There really weren’t any rules during this time for how a music video should look or act. From Groove Armada’s Superstylin’ aliens looking for a venue for their party, to Benny Benassi’s ridiculous, but satisfying DIY building  routine, electronic music was making for some entertaining TV, and even though the music would get a bit cheesy, you would still watch it merely for the entertainment value of the video itself. You could always flick the mute button on Benassi’s saw tooth cacophony…

 

Superstar DJ, here we go  

While artists like Daft Punk would have certainly made a severe impact on the electronic music scene regardless, MTV played some integral part in making them stars and household names. Even your Dad who scurried for the remote every time Firestarter came on, was now awkwardly trying to mimic Christopher Walken in Fatboy’s Slim’s Weapon of Choice or getting the lyrics completely wrong to Moby’s Natural Blues. 

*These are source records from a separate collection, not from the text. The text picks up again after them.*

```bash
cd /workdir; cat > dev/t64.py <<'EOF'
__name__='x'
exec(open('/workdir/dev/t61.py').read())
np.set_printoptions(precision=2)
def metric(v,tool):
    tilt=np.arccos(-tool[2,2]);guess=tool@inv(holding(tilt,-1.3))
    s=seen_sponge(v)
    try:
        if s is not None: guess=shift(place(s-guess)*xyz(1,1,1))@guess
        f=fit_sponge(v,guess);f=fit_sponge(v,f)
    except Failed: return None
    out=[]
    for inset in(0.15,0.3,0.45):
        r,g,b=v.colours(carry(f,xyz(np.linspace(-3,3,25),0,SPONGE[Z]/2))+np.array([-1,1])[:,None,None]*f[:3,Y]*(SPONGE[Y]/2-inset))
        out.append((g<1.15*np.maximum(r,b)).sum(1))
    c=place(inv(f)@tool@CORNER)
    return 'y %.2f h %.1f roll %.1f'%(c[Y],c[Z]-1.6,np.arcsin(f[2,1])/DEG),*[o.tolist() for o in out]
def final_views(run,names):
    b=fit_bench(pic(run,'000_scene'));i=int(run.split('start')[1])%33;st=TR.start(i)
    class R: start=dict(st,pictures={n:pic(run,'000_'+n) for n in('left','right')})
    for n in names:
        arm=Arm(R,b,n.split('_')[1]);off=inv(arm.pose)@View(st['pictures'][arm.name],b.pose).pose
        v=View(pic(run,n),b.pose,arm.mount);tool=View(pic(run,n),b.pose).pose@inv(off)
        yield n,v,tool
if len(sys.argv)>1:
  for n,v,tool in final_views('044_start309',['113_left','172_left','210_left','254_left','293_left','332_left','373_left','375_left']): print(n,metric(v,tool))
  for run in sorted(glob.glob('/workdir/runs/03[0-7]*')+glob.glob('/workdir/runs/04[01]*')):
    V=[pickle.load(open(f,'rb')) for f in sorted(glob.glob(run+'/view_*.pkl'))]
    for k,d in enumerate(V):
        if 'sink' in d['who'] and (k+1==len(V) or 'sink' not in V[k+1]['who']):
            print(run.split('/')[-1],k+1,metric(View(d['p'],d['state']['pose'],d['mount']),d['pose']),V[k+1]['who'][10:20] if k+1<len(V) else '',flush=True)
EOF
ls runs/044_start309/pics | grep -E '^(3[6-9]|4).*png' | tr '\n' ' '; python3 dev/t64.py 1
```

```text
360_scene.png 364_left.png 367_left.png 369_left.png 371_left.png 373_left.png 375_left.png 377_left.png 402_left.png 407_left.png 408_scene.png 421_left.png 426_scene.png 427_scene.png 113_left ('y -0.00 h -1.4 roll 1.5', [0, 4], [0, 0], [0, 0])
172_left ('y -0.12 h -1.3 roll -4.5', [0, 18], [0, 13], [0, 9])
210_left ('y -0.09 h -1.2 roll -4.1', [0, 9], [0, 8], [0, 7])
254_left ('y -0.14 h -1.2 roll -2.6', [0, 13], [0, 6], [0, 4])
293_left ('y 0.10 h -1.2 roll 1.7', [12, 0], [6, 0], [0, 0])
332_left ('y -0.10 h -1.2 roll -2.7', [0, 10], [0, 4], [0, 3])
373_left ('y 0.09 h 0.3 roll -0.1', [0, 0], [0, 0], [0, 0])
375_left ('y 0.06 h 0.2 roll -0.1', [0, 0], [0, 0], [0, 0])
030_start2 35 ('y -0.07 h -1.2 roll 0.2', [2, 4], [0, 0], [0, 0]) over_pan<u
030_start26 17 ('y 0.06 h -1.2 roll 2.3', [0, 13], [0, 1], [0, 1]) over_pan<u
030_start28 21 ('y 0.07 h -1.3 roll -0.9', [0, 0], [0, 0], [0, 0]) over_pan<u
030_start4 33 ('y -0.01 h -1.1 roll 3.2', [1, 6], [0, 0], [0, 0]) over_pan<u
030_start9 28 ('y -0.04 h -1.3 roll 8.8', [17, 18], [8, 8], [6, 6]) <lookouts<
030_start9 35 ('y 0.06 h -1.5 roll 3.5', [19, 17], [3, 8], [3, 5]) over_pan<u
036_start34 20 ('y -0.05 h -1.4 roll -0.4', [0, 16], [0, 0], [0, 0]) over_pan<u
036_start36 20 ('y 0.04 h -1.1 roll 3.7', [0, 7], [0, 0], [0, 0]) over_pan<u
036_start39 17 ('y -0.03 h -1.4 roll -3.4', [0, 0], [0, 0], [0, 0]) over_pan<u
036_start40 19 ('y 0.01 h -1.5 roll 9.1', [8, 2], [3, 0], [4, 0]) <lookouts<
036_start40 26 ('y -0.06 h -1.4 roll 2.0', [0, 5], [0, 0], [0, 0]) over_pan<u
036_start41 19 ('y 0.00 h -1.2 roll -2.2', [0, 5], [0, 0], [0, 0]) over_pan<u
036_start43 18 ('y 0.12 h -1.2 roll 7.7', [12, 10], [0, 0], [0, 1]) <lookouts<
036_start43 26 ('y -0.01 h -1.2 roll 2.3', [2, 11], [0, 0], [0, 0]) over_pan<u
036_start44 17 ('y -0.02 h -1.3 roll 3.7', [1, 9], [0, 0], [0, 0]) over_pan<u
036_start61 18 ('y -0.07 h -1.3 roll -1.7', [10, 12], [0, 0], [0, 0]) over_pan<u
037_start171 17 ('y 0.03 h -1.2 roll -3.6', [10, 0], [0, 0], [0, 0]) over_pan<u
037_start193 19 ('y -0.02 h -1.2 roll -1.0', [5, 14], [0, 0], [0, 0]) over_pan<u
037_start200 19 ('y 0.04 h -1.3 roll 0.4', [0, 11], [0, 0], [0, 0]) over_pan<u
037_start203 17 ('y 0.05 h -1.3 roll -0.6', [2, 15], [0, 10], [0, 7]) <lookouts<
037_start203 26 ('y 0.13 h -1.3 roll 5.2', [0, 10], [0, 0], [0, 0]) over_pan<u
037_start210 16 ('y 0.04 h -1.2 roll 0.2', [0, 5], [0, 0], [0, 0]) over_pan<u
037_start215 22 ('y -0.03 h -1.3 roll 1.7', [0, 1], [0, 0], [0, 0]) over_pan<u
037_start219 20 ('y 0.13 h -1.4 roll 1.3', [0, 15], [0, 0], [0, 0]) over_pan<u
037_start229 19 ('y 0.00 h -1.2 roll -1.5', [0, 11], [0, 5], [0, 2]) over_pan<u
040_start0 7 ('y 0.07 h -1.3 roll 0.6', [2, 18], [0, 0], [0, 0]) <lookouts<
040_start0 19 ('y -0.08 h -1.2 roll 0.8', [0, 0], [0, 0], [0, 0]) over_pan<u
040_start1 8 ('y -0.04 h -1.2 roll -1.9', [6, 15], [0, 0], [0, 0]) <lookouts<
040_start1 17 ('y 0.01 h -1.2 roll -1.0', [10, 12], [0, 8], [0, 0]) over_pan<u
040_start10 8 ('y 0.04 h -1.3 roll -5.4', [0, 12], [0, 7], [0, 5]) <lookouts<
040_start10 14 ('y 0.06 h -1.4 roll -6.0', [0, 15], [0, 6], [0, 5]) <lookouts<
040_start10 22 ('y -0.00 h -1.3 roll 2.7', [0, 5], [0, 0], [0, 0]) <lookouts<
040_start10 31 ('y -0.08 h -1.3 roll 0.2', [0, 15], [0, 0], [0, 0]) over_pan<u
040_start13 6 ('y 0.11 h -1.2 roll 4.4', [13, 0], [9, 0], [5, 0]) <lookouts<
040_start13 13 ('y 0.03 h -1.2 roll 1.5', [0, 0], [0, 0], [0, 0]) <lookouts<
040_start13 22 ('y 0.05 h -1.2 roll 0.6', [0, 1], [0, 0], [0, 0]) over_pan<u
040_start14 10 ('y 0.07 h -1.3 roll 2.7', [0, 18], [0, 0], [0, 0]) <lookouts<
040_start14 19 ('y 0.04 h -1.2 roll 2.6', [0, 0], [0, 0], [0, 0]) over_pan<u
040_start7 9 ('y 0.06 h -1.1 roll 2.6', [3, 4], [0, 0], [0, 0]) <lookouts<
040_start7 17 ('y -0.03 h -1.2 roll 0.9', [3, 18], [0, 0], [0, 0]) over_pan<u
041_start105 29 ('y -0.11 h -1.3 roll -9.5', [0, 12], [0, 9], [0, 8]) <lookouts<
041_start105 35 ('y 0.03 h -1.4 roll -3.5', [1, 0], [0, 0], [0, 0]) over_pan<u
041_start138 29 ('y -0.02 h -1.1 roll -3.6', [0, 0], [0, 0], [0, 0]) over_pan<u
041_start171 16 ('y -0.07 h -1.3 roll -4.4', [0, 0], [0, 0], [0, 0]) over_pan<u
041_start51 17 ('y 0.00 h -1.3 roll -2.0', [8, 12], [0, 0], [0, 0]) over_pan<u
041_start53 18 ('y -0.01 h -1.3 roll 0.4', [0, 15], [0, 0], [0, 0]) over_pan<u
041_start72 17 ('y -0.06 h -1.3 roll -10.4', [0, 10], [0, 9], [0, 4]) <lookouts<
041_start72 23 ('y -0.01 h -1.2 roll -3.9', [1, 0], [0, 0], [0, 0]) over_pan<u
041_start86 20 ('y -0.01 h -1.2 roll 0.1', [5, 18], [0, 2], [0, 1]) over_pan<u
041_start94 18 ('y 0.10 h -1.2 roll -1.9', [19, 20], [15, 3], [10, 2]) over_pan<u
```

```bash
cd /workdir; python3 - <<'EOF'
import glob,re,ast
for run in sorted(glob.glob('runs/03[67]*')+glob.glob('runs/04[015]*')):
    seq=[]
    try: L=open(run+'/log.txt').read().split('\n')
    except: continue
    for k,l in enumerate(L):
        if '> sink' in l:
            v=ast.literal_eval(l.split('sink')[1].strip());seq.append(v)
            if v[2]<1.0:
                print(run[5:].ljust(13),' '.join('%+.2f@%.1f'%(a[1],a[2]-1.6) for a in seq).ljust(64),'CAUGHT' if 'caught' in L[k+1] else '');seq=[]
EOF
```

When electronic dance music went mainstream and in the age of the superstar DJ, inflated egos and big budgets had made serious claims on MTV’s daily programming to a point where it would almost be dominated either by the stone-faced Christopher Walken, dancing through a hotel lobby or an angelic Christina Ricci floating around an empty hospital corridor with an incapacitated, ageing Moby in her arms. 

But as MTV drifted further into the banality of the “real world” and reality tv programming started to dominate and then completely do away with the music video, even these big budget pompous affairs would be a welcomed addition in our daily media intake. You can still watch these videos on YouTube of course, but new electronic music very rarely produces the same standard of videos, and as such the music videos impact has waned, and the music has to do all the heavy lifting now. 

Very often their little more than a looping gif intended to take you to the digital record store that sells them, and they don’t hold much of your attention for the duration of the track. While a lot of electronic music has certainly improved since MTV’s golden era for electronic dance music and there is certainly more music accessible through social media and the Internet, it’s something we don’t see much of today, which makes the era of electronic music on music television such an important time and place for a lot of music enthusiasts of my generation. It was our doorway to this music and don’t think we’ll ever see the likes of it again.